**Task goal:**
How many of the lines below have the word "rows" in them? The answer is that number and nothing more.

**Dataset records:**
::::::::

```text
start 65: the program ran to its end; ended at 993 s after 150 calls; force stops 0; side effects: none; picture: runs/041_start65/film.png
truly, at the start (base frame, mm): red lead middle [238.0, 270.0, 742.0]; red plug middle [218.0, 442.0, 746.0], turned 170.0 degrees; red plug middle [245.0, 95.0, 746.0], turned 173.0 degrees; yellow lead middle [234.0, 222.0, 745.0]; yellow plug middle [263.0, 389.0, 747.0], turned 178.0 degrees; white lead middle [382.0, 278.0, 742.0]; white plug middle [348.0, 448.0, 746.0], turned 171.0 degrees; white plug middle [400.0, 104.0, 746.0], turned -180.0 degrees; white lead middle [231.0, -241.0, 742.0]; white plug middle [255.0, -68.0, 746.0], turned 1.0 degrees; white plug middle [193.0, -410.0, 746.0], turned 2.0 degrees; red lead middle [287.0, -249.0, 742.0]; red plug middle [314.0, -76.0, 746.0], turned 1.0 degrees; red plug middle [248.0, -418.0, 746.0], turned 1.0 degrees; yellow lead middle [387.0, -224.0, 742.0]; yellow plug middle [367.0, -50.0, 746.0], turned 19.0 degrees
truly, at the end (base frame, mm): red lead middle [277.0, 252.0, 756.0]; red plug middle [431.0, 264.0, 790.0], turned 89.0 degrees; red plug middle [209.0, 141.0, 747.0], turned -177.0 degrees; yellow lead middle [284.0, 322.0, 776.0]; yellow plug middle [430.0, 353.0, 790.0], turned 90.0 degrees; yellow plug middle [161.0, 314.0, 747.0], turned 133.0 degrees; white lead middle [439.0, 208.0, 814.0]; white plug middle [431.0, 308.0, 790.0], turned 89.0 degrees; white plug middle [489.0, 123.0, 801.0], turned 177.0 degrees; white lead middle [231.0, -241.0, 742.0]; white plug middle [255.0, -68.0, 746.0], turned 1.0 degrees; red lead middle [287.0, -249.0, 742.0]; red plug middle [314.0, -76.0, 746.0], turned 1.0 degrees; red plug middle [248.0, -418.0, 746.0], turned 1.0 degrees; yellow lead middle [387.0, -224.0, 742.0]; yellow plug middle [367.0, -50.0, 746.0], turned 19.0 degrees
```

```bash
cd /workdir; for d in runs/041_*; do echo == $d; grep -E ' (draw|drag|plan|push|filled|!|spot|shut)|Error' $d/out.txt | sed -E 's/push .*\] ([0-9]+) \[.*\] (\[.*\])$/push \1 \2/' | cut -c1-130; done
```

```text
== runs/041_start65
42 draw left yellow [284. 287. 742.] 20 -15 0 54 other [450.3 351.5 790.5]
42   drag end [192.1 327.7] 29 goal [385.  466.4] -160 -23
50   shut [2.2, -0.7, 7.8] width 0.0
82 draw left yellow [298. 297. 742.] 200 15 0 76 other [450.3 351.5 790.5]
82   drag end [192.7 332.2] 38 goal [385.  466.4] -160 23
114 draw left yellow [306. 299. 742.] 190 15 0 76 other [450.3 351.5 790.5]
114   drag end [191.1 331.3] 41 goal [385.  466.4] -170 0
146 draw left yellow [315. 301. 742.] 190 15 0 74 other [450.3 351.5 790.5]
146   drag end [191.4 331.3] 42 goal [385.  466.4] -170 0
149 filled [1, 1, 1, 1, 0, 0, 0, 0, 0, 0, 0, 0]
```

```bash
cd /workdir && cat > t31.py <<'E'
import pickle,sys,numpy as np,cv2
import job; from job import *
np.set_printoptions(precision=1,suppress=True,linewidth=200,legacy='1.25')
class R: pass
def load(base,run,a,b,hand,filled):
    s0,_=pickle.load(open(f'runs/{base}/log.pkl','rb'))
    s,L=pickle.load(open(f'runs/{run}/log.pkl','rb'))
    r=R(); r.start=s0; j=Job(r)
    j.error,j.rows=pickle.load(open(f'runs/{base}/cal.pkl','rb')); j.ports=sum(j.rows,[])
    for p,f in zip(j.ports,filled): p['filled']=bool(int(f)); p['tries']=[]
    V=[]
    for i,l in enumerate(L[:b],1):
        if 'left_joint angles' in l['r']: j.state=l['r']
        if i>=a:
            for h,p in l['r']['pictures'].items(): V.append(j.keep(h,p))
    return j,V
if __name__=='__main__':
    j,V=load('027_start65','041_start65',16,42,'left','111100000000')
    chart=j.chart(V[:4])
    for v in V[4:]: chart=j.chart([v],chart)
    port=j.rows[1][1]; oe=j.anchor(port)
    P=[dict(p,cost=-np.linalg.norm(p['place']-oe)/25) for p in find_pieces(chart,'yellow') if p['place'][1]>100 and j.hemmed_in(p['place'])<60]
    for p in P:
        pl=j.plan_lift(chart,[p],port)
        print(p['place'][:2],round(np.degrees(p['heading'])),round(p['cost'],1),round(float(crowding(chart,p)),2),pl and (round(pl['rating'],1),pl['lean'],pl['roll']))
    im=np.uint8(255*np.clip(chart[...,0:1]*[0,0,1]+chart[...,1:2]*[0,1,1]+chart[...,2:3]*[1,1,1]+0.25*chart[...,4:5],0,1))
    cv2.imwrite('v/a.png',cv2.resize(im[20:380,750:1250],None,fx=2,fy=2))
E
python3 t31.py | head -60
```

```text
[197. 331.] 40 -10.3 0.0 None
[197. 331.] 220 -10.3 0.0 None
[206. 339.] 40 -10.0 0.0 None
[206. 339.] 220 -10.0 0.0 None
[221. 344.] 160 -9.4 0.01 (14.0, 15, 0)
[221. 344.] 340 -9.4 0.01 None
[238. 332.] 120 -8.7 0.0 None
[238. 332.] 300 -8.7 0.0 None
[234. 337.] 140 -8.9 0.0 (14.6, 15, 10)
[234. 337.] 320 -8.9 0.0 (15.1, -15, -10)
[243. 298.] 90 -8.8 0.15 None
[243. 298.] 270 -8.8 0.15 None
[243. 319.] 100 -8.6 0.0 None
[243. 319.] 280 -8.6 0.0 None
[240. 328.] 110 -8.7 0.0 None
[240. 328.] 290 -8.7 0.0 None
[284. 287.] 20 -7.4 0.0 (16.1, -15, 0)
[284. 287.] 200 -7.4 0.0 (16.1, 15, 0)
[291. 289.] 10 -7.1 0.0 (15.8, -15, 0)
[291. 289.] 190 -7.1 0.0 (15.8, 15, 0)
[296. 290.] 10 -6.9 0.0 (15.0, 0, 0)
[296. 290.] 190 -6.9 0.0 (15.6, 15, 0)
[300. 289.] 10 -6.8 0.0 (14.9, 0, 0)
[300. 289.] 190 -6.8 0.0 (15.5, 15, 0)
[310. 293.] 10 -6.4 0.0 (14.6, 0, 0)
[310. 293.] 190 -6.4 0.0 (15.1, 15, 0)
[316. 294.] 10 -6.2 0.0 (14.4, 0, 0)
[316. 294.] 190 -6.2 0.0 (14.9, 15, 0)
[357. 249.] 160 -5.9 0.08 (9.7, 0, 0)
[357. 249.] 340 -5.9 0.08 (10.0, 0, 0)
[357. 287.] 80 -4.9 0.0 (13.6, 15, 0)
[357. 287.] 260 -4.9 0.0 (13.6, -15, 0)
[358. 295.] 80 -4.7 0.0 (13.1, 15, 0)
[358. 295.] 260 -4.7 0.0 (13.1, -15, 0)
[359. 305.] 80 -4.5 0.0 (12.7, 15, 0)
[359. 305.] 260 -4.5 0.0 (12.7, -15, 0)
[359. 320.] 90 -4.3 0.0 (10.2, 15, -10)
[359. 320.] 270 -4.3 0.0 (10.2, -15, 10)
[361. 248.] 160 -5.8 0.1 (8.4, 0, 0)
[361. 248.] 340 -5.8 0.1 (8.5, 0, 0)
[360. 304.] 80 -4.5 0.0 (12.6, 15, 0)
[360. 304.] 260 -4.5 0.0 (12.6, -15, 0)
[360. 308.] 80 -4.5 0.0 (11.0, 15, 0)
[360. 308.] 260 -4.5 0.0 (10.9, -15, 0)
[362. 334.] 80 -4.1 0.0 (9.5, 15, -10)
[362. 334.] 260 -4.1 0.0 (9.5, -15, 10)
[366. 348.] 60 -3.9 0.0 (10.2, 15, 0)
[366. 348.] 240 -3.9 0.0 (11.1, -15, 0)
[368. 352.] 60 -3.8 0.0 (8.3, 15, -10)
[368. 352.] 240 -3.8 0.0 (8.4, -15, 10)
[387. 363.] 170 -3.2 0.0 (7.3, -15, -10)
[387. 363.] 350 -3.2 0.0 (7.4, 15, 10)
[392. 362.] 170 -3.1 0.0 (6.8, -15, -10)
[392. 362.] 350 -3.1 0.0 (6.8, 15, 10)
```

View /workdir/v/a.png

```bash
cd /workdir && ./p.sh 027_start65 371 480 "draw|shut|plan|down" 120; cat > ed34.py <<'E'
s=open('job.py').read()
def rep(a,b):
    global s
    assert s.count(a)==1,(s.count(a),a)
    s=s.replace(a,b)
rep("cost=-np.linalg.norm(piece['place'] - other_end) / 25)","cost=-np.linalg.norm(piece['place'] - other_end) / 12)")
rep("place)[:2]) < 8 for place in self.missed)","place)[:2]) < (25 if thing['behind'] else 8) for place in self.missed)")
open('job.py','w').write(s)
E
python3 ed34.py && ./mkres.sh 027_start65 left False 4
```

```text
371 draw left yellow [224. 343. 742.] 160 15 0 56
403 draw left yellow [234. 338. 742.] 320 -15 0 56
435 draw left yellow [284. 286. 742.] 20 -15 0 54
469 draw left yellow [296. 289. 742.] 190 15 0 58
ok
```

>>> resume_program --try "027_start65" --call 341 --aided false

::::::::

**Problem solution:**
2